それを「リサイクルして再利用しよう!」という取り組みは、2000年より「建設リサイクル法」として義務付けられており、国内コンクリートリサイクル率は99%以上と高い数値となっています。
既存の建物を解体したコンクリートを再利用
コンクリートのがれきをリサイクルできる技術により工場で新たな建設資材に加工して、現場に輸送します。
コンクリート2次製品は、プレキャストコンクリートとも呼ばれ、建設資材としてさまざまな場所で使われています。

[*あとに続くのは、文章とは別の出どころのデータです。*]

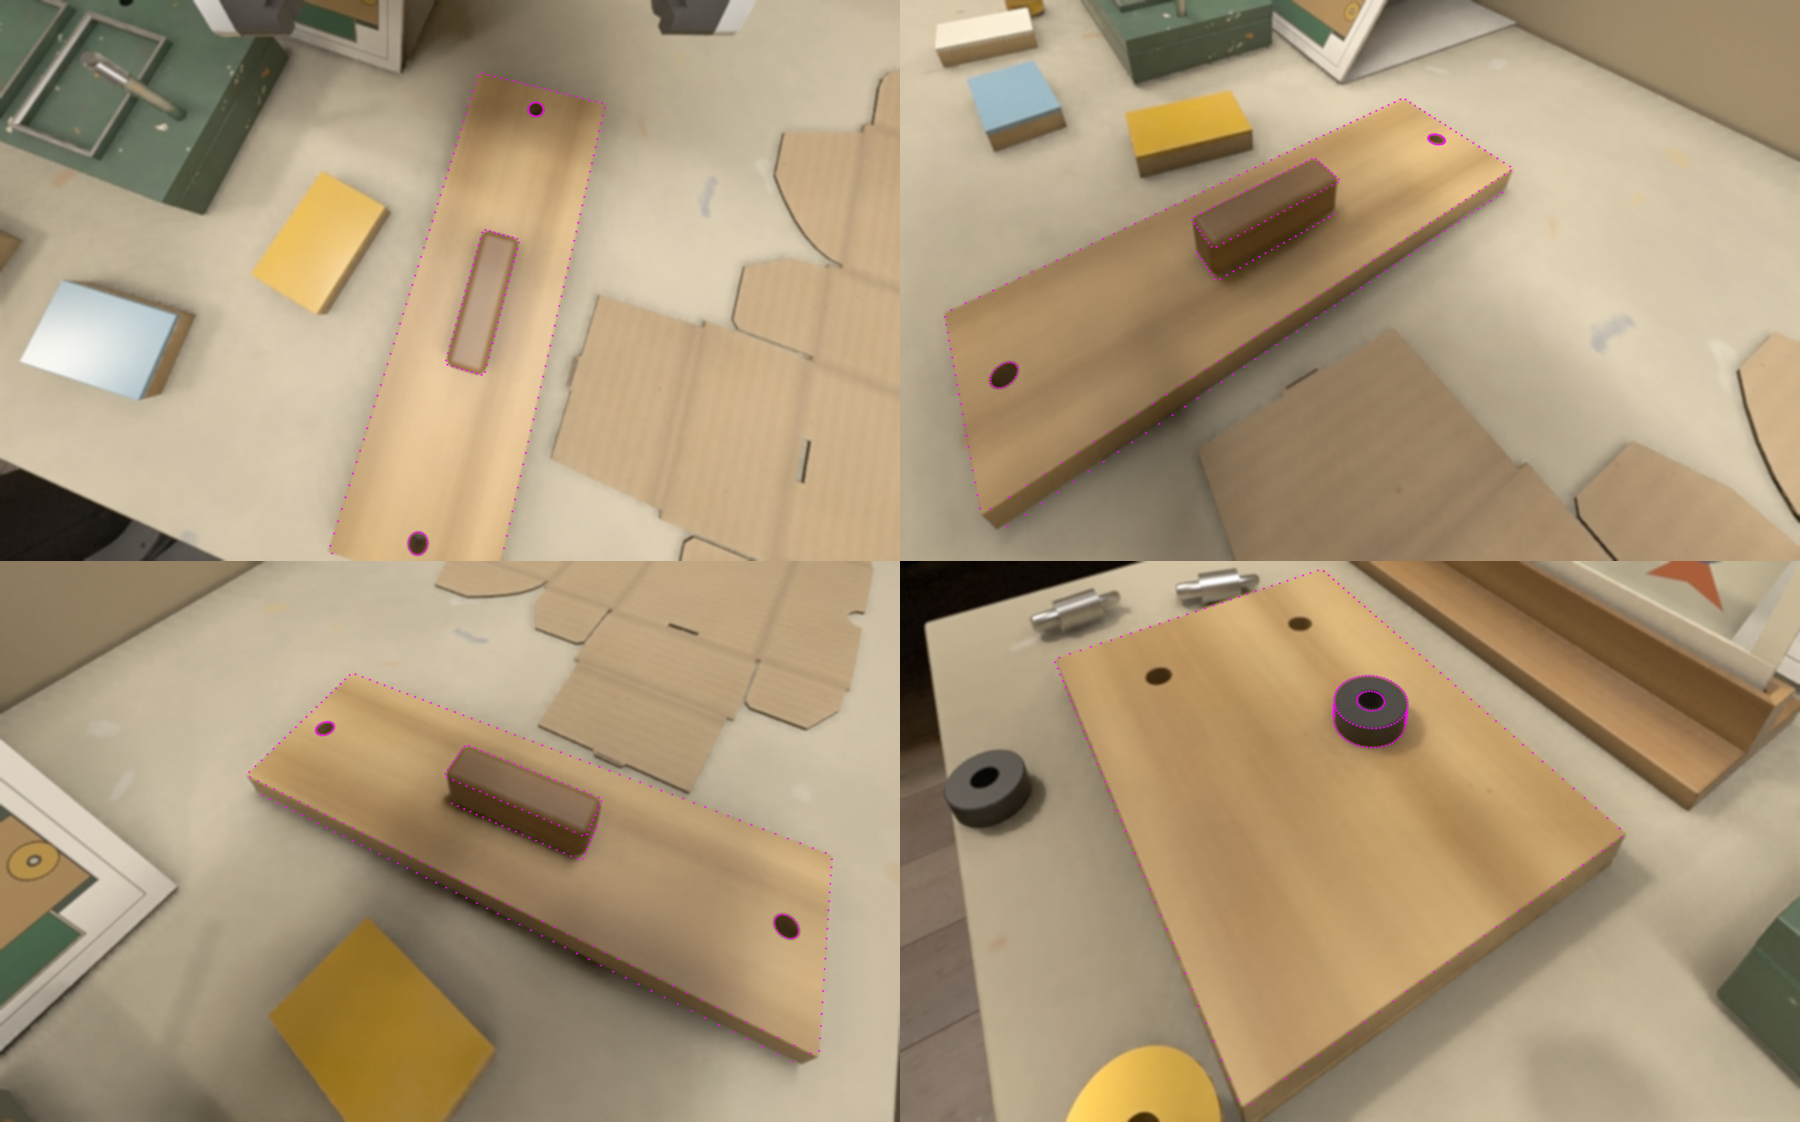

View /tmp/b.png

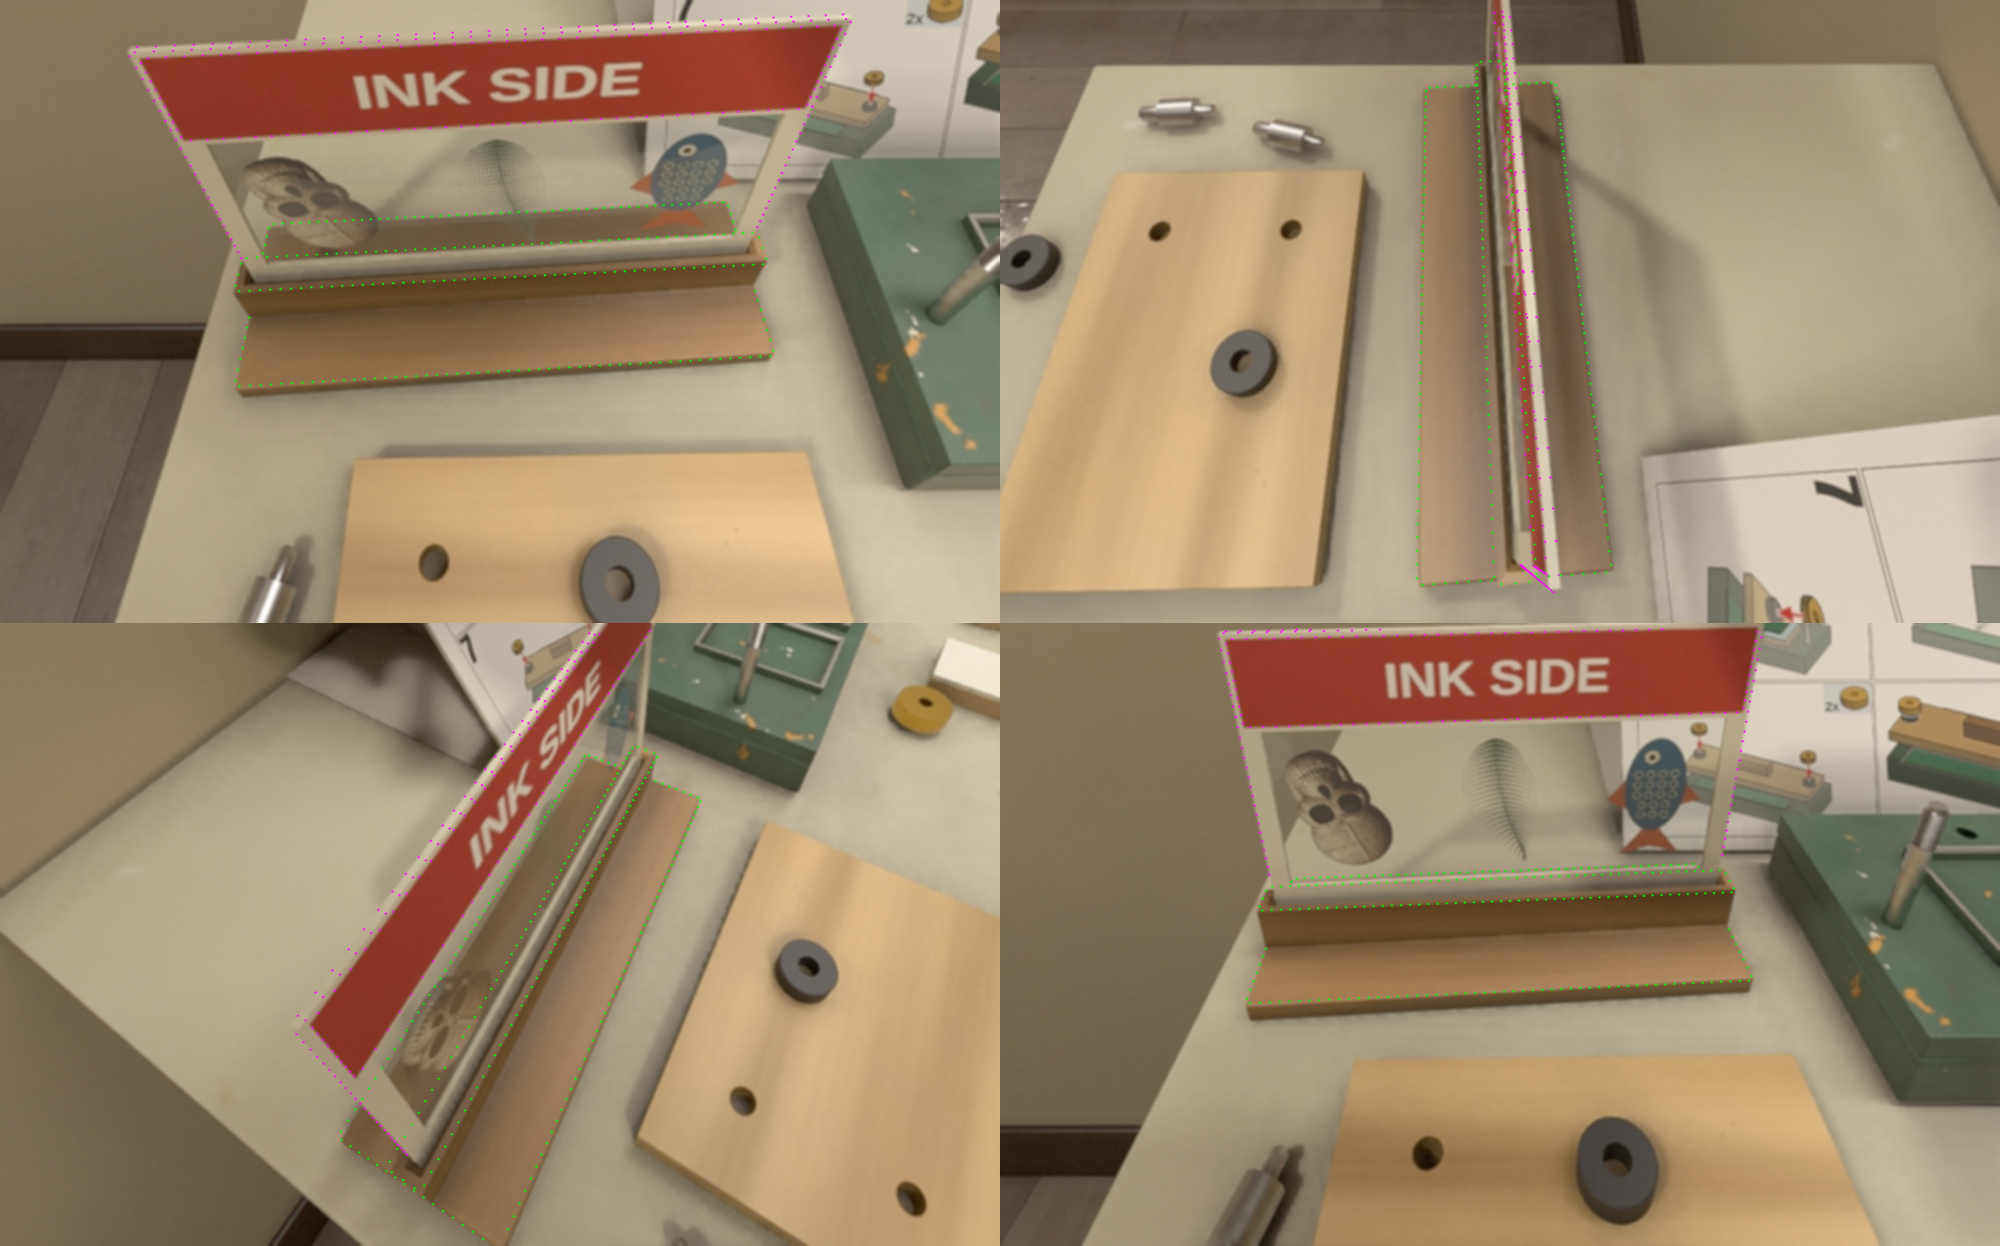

再利用だからと甘くみてはいけません!耐久性や耐水性、耐火性に優れているんです。
【地元産の木材】
地元の森林から得られる木材は、海外からの輸送コストが必要ありません。
そして!適度な木材の伐採は地域の森林資源を保護する効果もあるんです!
【3Dプリンターによる建設資材】
セレンディクス社の3Dプリンター住宅
3Dプリンターで出力した壁を建設現場に輸送し、組み立てます。
コンクリートのみを利用することで、資材のコストが下がり、作業は3Dプリンターが自動で行うため人件費もかかりません。
セレンディクス社の開発した「serendix50」は、50平米1LDKの平屋建てで、2人暮らしを想定して設計されています。
「serendix50」のモデルハウスは、44時間30分で施工が完了したそうですよ?
施工時間44時間30分!?
それはすごいな。
能登半島沖地震で被災した高齢者にとって自宅の再建は多額の費用と時間、労力がかかります。しかし、資材と人件費を大幅にカットできる3Dプリンター住宅は、コストも時間も削減。新たな住まいの選択肢となりつつあります。
・水回りの設備込みで、550万円(税別)
参照:SUUMOジャーナル
建て壊しによる廃材をリサイクルして、3Dプリンターで新たな資材としての活用も始まっています。建設業界の資材不足に一役買いそうですね!
建設業界の未来のために
今回のコラムでは、建設資材の高騰と今後の対策についてみていきました。
2025年もまだまだ建設資材は高騰する予想ですが…
それでも対策をいろいろ知れたことで、ちょっと未来が明るくなったよ。
まずは、廃棄される建築資材についての対策からでしょうか。
そうだなぁ。未使用資材を活用してくれる会社について調べてみます!あと、ITの導入も社長と相談ですね。
そうですね。1つひとつ努力の積み重ねで、建設資材の高騰を乗り切っていきましょう!